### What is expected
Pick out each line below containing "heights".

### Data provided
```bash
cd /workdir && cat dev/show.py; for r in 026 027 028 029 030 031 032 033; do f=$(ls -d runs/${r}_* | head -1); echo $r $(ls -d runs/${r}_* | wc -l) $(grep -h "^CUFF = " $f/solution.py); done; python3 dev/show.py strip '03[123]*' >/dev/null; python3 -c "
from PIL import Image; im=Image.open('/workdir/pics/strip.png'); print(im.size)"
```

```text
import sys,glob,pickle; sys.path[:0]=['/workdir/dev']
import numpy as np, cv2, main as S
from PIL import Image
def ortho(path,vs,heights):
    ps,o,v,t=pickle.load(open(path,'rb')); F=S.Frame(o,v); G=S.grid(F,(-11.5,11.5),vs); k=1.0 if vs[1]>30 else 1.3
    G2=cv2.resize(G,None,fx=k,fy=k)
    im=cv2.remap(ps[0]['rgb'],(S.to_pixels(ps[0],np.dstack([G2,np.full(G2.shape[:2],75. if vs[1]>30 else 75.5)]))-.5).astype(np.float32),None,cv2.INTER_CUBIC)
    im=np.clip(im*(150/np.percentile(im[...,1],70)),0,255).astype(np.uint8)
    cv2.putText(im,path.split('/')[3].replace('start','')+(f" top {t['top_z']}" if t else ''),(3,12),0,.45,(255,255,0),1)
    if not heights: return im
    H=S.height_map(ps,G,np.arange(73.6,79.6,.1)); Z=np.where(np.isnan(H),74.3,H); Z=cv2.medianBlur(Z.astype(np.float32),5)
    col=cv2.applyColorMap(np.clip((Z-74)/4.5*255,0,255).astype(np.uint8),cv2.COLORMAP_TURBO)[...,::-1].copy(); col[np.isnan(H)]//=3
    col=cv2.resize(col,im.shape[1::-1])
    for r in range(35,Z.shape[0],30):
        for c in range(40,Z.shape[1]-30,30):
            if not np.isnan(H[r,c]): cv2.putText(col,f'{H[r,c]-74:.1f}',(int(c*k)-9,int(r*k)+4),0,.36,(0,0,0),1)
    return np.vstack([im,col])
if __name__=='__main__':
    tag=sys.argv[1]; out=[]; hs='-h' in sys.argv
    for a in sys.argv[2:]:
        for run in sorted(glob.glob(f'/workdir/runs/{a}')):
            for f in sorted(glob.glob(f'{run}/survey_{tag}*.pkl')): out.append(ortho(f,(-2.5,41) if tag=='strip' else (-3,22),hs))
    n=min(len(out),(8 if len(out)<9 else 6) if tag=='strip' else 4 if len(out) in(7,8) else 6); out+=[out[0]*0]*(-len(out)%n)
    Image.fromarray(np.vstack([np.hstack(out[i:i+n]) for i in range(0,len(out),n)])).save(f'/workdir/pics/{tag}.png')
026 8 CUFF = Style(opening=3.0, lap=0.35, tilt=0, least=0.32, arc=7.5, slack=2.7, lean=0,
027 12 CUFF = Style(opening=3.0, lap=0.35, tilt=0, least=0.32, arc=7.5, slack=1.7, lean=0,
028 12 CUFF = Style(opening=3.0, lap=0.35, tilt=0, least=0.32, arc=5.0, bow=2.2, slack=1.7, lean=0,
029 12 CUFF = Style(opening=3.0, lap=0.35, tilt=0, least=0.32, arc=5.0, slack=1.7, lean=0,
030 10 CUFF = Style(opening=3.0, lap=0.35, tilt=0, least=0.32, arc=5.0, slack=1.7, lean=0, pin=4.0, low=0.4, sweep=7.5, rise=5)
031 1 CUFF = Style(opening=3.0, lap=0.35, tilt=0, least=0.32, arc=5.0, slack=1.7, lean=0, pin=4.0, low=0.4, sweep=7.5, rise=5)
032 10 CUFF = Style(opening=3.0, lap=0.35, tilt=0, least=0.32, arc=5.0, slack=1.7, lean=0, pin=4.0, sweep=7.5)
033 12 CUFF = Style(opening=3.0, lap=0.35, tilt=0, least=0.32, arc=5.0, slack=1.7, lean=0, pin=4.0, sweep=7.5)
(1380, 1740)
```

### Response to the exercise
def ortho(path,vs,heights):
    if not heights: return im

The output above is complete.